Cybersecurity and monitoring
With the regulatory impetus now in place, the race is now on to develop robust policies and procedures to ensure maximum preparedness for disruptions – and so to prevent themselves from becoming the next high-profile of unplanned system downtime. These include: 

  • Nominate a Chief Resilience Officer, so that there is personal liability for poor operational resilience (as per senior management requirements like SMF24). Empower the CRO to take action where necessary. 
  • Define goals for performance and availability, identify transaction flows to target, and remove any existing points of weakness. 
  • Understand the relationship between performance and uptime, so that degrading performance levels can be quickly identified and fixed.
  • Consider machine learning to analyse the entire IT estate, and gain an accurate picture of the load different business transactions put on applications and infrastructure.
  • Optimise cloud use by analysing workload behaviour and demand profiles to ensure cloud is employed in a cost-effective and efficient way.
  • Pre-test limits to establish both the overall capacity limit of the IT estate and the bottlenecks and pinch points that affect performance.
  • Integrate security into operations for top-down and bottom-up operational resilience. Make cybersecurity training a key component of any onboarding and professional development to avoid staff creating or inviting new vulnerabilities – especially in hybrid working environments. 
  • Adopt a Zero Trust approach to cybersecurity: no software can be fully trusted, and neither can any user. Make sure security measures are not just about protecting the perimeter of the estate, but limit authorised users’ activities.

Most of all, firms should build a robust, real-time monitoring function that works across all the various platforms, systems and technologies contained within their infrastructure. Ensuring and reporting on the resilience of today’s diverse and complex IT estates is no easy task – and not one for anything but the most sophisticated tools. 

That’s because firms need a complete view of all critical business services, plus that of third parties, to identify and mitigate problems before they occur – and then to track and immediately resolve any issues that do slip through. Without effective monitoring, all of the above actions will eventually have limited long-term effect. And in fact, compliance with DORA in particular requires firms to implement management systems that can monitor, describe, and report any major ICT-based incidents. 

Bigger pictures
With all this in mind, financial firms would be forgiven for focusing exclusively on how to achieve operational resilience, while losing sight of why it is so necessary. As with any regulatory response, there is a real risk that it becomes a box-ticking exercise, a one-off response to a new regulation to be marked ‘DONE’ once completed and ignored thereafter. 
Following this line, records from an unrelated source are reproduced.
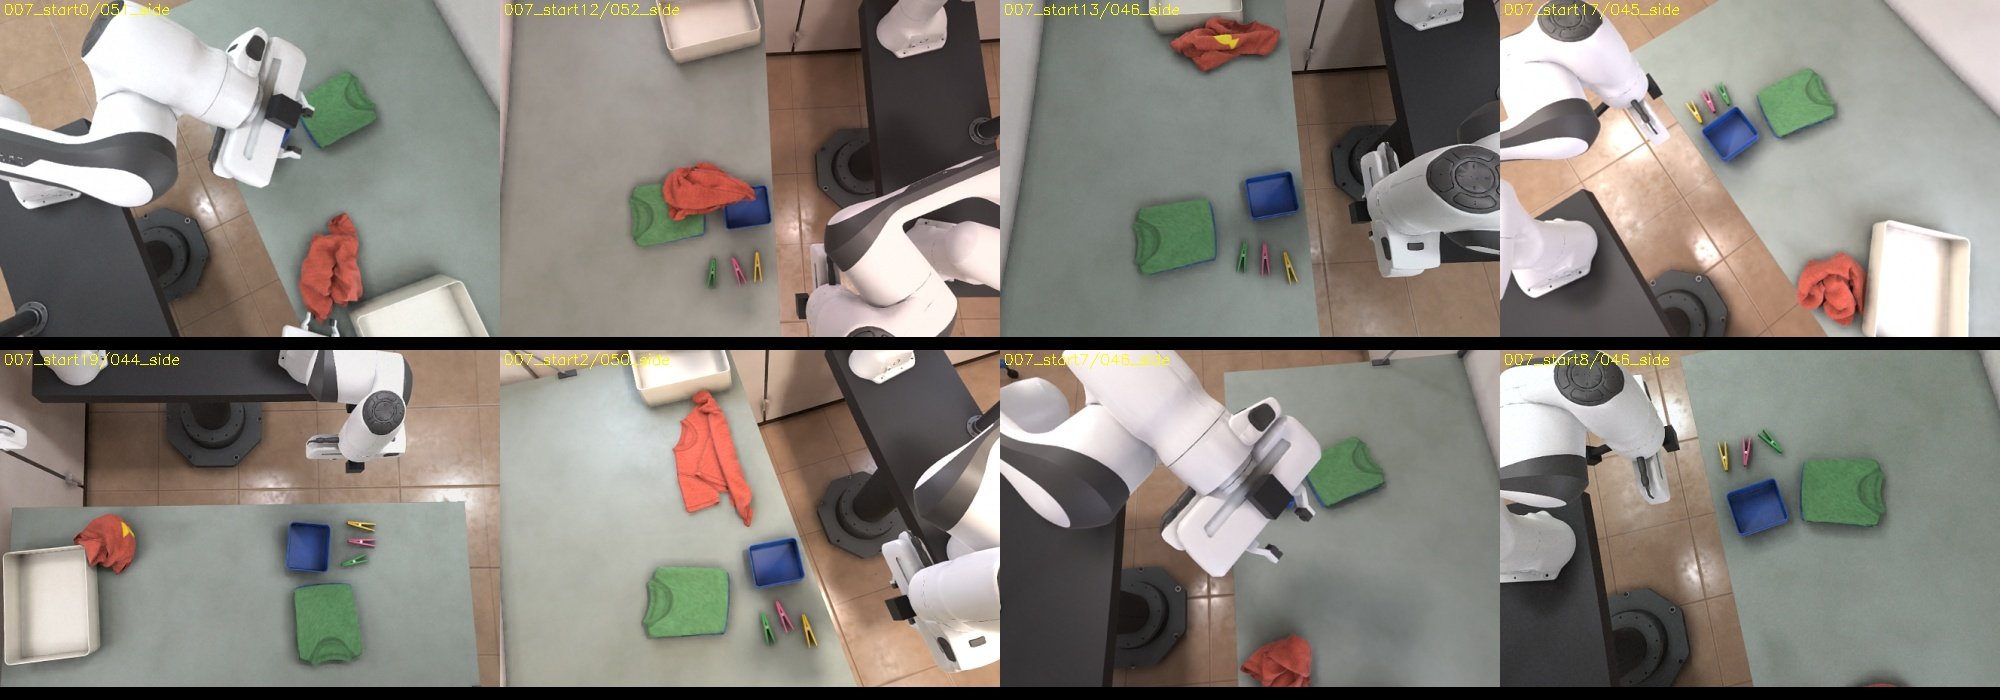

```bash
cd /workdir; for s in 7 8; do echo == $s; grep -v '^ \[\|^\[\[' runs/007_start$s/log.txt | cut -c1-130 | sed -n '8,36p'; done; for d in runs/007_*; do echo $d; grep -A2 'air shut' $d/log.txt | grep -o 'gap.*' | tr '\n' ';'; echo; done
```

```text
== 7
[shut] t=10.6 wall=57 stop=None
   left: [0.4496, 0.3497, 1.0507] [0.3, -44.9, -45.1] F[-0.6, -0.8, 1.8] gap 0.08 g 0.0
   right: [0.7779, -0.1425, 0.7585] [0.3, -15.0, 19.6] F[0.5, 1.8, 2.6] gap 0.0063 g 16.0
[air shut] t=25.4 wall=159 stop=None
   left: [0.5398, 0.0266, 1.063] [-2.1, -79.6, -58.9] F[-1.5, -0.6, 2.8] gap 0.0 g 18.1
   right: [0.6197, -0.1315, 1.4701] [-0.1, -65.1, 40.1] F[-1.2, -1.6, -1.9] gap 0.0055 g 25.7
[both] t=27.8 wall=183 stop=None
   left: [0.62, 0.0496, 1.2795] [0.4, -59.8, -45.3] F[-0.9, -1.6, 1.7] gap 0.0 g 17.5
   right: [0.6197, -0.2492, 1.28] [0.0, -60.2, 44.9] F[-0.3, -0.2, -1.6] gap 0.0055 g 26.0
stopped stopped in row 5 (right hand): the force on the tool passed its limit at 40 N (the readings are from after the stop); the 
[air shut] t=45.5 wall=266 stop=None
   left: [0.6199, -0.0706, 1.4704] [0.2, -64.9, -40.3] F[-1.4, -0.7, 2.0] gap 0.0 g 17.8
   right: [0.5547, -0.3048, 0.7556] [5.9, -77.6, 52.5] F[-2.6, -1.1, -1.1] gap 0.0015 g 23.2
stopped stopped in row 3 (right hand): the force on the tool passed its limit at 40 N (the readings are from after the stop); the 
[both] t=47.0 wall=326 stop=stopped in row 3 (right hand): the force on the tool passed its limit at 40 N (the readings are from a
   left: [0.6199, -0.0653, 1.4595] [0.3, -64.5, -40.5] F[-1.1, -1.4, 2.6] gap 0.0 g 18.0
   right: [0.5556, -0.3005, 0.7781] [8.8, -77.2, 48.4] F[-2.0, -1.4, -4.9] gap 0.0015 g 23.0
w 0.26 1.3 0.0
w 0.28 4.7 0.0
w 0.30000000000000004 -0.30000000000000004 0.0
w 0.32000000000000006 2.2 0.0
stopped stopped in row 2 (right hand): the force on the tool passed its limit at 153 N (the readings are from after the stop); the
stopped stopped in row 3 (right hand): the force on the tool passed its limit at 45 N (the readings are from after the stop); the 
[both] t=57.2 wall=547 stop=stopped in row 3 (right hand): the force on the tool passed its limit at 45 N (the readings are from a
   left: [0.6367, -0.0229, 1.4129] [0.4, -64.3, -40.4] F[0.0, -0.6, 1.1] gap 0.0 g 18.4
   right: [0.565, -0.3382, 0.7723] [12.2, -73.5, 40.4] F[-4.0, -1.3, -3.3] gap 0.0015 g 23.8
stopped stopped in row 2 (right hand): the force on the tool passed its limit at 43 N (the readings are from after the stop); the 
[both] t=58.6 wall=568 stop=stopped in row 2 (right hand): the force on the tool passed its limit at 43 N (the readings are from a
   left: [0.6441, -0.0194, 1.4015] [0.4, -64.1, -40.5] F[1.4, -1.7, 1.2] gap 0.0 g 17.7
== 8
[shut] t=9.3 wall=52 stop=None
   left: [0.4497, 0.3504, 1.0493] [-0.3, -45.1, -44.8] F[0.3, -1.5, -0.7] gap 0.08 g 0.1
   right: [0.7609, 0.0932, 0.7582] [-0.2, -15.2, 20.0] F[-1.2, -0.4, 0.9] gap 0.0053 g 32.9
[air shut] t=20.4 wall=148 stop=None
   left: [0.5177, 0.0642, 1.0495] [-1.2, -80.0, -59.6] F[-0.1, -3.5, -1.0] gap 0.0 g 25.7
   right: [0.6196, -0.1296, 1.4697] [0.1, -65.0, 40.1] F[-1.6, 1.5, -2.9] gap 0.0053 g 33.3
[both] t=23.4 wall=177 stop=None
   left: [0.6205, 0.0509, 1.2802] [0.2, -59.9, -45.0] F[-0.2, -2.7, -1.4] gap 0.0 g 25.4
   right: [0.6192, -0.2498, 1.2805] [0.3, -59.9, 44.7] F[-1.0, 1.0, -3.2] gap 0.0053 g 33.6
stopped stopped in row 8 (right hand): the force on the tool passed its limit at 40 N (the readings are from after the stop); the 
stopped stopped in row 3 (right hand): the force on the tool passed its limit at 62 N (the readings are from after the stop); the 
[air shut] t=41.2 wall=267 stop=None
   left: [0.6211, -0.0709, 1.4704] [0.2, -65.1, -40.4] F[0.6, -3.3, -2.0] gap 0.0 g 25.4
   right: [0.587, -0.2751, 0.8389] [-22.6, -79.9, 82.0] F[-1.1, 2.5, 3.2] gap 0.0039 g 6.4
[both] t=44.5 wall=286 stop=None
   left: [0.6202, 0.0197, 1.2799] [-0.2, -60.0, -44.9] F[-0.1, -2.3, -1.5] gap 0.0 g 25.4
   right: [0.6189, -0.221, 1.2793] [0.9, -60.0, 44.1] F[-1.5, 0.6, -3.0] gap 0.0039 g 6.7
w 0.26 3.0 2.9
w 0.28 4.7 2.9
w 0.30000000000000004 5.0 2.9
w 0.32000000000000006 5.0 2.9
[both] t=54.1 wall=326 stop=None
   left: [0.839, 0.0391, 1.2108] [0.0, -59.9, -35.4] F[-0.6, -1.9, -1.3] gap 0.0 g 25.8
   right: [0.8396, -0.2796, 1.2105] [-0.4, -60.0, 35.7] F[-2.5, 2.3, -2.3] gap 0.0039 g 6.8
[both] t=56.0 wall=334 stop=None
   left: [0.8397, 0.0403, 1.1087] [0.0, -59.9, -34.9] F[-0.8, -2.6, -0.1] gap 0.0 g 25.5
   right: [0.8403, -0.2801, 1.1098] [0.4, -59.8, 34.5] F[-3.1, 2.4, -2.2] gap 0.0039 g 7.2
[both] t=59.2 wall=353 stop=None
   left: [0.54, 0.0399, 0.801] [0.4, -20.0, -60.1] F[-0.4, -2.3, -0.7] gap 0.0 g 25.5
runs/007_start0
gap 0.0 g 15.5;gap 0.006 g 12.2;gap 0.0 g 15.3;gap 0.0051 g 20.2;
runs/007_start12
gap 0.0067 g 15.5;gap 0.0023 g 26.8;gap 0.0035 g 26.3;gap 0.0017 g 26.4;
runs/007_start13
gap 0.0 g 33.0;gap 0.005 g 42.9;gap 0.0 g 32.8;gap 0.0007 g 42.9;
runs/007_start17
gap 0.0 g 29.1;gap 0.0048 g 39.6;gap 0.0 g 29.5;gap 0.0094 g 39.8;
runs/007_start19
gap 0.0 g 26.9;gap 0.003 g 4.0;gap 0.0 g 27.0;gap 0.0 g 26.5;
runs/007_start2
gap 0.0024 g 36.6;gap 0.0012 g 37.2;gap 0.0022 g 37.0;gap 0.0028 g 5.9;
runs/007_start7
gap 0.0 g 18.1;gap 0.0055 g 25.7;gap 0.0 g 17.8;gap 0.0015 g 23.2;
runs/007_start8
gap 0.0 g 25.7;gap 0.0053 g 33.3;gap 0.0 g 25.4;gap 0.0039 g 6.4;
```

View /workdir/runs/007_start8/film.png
But this would be a mistake. The new regulations are intended not just to protect individual institutions and their customers – essential though that is. They are also there to protect the financial system as a whole and the wider economies in which they operate. Indeed there is a strong argument for going further than legal mandates and adopting a ‘best practice’ rather than ‘minimal practice’ approach. In an interconnected marketplace, where multi-directional and integrated supply ecosystems are increasingly taking the place of linear supply chains, no business can afford a system outage. Even if it happens to someone else.